Subsection (h) unambiguously identifies which agency or officers (" Commanders" ; " MACOM" ) are " legally required" (" have an obligation" ; " must establish" ) to perform a " discrete action," (" provide [volunteers] with any newly acquired information" ) which is described " precise[ly]" and " definite[ly]" :

o What: " information that may affect their wellbeing" ;
o When: " when [it] becomes available" and " even after the individual volunteer has completed his or her participation in research" ;
o To Whom: " research volunteers" --" [t]o accomplish this, [the Army] must establish a system which will permit identification of volunteers who have participated in research . . . and take actions to notify volunteers of newly acquired information."

Subsection (k), in contrast, leaves us to guess at which agency officer is obligated to provide the medical care (assuming, of course, that " authorized" means " required" --it does not), what such medical care would consist of, or when and how long medical care must be provided (only during research? only in " emergency" situations? forever?).
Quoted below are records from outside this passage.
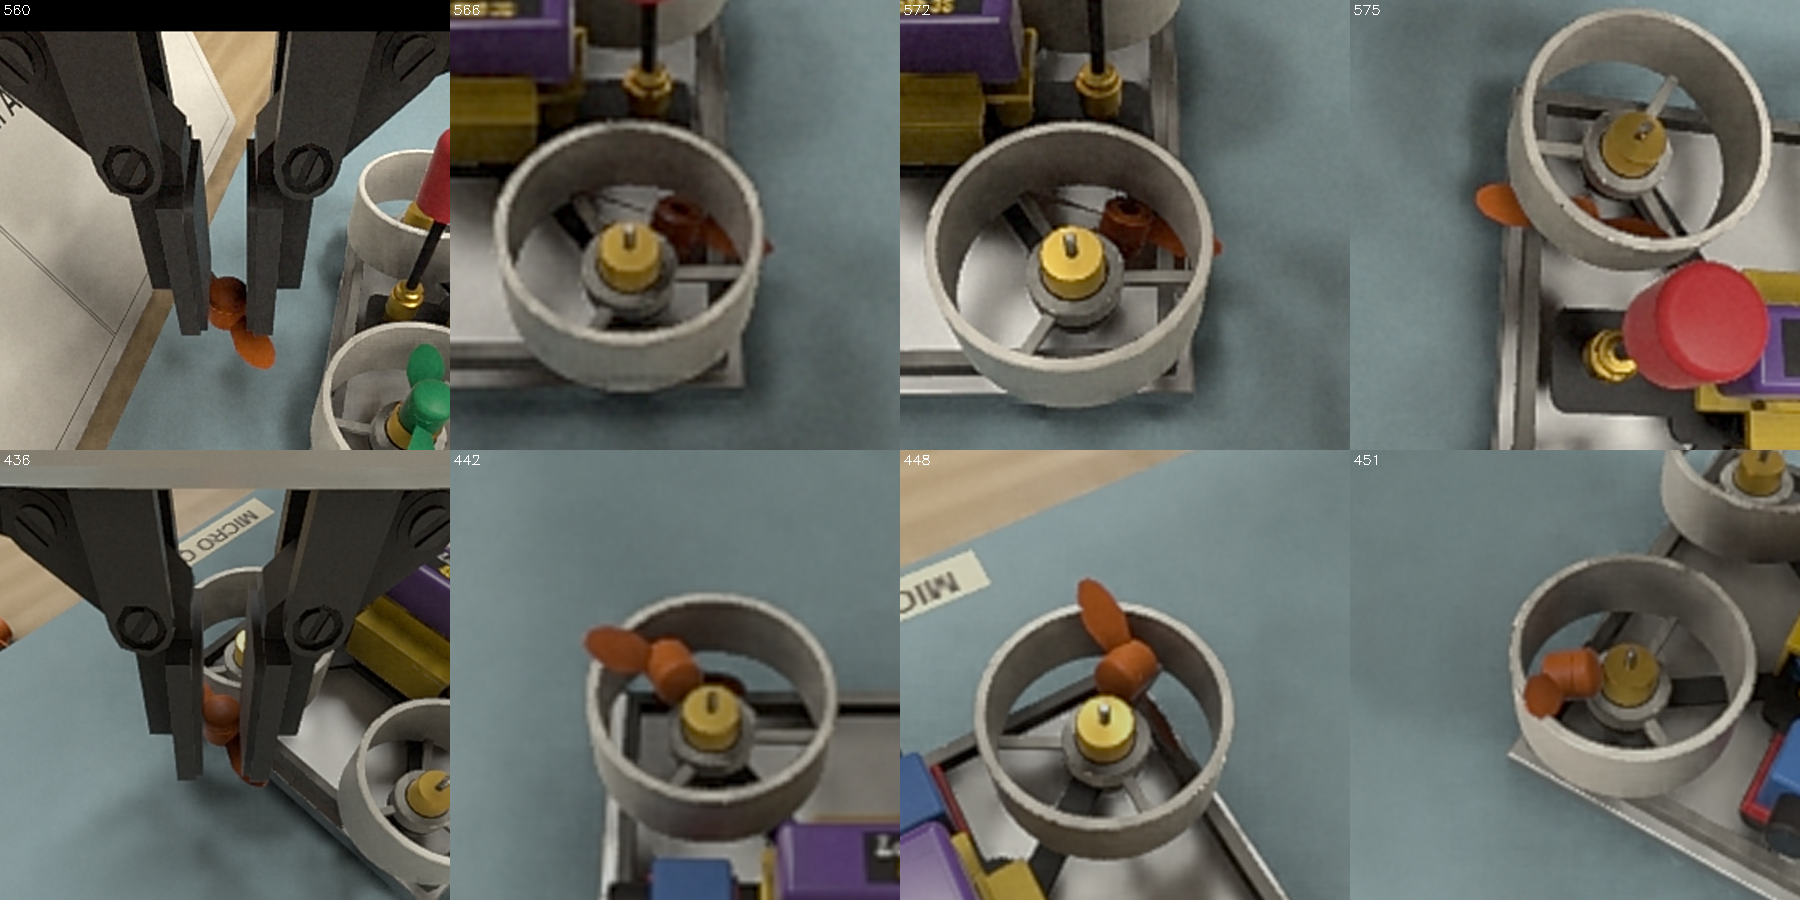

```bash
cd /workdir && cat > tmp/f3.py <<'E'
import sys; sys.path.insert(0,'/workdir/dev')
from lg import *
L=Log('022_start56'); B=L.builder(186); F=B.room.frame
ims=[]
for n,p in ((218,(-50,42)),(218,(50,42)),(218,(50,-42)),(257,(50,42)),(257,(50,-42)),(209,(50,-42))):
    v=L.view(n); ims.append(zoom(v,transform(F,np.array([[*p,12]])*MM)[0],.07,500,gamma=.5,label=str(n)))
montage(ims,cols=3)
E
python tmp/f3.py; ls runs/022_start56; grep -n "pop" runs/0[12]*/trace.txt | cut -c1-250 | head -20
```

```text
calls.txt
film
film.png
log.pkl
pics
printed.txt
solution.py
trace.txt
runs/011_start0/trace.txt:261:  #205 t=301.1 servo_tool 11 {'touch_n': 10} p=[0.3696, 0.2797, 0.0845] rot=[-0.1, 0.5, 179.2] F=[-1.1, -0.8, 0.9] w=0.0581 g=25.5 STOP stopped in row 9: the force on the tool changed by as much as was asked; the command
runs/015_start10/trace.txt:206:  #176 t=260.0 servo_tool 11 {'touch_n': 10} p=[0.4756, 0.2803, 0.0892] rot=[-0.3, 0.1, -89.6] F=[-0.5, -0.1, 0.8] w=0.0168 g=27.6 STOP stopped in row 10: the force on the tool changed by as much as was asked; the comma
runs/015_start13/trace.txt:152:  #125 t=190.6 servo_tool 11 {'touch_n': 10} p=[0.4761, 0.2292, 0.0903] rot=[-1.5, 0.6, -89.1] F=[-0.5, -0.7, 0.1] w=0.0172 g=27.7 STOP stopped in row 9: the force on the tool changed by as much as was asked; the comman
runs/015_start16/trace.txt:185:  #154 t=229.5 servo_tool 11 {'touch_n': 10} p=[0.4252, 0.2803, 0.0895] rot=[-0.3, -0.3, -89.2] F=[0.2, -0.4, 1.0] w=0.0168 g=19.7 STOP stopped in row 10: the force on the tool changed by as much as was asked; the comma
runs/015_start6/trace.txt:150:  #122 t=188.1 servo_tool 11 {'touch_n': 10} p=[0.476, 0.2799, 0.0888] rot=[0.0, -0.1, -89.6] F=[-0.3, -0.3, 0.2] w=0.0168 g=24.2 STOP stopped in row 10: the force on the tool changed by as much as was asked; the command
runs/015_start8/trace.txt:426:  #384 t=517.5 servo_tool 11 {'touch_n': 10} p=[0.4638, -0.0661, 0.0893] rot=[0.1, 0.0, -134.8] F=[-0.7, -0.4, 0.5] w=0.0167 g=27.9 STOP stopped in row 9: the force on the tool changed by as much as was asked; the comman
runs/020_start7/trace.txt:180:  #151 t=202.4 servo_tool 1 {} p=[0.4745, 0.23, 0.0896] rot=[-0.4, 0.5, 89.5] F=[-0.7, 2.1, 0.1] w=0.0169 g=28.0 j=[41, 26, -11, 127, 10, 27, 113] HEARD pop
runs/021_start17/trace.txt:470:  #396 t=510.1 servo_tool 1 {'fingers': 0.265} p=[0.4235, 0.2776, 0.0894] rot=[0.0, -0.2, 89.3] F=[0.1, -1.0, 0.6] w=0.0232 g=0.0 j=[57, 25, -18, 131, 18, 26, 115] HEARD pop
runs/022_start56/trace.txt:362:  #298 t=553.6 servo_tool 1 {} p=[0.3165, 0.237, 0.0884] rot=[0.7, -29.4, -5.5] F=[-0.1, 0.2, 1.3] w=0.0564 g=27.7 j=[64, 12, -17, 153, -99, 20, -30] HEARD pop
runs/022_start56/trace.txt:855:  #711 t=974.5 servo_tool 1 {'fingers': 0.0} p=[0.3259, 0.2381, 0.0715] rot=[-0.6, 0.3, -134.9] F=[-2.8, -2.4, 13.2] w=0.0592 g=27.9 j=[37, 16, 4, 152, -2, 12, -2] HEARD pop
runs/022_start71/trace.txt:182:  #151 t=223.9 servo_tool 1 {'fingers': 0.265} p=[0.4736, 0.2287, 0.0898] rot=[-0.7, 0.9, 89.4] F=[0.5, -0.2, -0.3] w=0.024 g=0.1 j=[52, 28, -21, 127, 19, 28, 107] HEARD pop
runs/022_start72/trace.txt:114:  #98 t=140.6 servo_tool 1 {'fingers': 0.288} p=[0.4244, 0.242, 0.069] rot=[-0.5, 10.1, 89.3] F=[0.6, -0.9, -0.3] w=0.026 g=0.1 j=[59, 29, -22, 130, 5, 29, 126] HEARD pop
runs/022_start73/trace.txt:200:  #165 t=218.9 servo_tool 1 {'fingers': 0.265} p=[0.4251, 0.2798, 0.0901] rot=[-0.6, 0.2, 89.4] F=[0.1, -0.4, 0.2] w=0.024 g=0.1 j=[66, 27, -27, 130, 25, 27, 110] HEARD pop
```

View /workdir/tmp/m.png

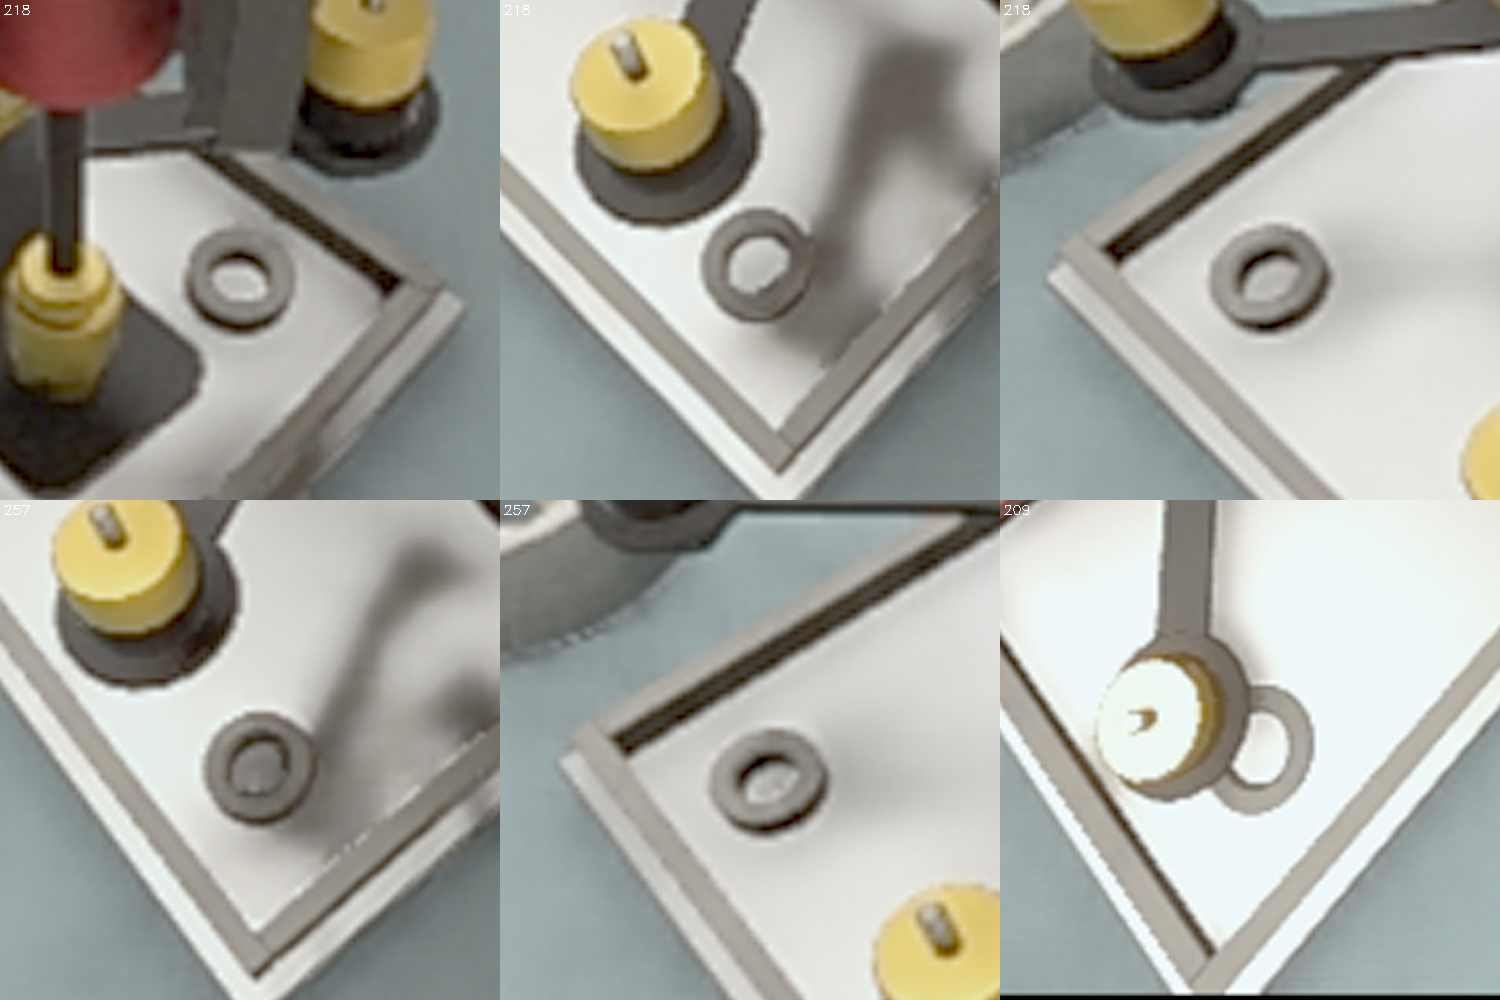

As a result, subsection (k) " lack[s] the specificity requisite for agency action." SUWA, 542 U.S. at 66.

B.

Only one other provision of AR 70-25 could possibly provide the basis for a judicially enforceable duty to provide medical care: Chapter 2-5(j) (subsection (j)). Subsection (j) provides, " The Surgeon General . . . will . . . [d]irect medical followup, when appropriate, on research subjects to ensure that any long-range problems are detected and treated." Subsection (j), like subsection (k), lacks the usual language of obligation. Subsection (j) contemplates action by the Army Surgeon General only " when appropriate." That grant of discretion prevents us from concluding that this language represents a " specific, unequivocal command" directing the Surgeon General to provide medical care.

C.

For these reasons I would affirm the district court's summary judgment against Plaintiffs on their claims for medical care, but on the alternative ground that their claim is not judicially enforceable under section 706(1) of the APA.

I am not unsympathetic to the notion that those who have served our country--especially those who have risked their health and well-being in that service--should have access to appropriate medical care. However, the Supreme Court has counseled us, and we have recognized, that " [e]ven if a court believes that the agency is withholding or delaying an action the court believes it should take, the 'ability to compel agency action is carefully circumscribed to situations where an agency has ignored a specific legislative command.'" Gardner v. U.S. Bureau of Land Mgmt., 638 F.3d 1217, 1221-22 (9th Cir. 2011), quoting Hells Canyon, 593 F.3d at 932. " As much as we as citizens are concerned with the plight of veterans seeking the prompt provision of the health care and benefits . . . as judges we may not exceed our jurisdiction." Veterans for Common Sense v. Shinseki, 678 F.3d 1013, 1016 (9th Cir. 2012) (en banc). I am therefore compelled to dissent from this part of the majority opinion.